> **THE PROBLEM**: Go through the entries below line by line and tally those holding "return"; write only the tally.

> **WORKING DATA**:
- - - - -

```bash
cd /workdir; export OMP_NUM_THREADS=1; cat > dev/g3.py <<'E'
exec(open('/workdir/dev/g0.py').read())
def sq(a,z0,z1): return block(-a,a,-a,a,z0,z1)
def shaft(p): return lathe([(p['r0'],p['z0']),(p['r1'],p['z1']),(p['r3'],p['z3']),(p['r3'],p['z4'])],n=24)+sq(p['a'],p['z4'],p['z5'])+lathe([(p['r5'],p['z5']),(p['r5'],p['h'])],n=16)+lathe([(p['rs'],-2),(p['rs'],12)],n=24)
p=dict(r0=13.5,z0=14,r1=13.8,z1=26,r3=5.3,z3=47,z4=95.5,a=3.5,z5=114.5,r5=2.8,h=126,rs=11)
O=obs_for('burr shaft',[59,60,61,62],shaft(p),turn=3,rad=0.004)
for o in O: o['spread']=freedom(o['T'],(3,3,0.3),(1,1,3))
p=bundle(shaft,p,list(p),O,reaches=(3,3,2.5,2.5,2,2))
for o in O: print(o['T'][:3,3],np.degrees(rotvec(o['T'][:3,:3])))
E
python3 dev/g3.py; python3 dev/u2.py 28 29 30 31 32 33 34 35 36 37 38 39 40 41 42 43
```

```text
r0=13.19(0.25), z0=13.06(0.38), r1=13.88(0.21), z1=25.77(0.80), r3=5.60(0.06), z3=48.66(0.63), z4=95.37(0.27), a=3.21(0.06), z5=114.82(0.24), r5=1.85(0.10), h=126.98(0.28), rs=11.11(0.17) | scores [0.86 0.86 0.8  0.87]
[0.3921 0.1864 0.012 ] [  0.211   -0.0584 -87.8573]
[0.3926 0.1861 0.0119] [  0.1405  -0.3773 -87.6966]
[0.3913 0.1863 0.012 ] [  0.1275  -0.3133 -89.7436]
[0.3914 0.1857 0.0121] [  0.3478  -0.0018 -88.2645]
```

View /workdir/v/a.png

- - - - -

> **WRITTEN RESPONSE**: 2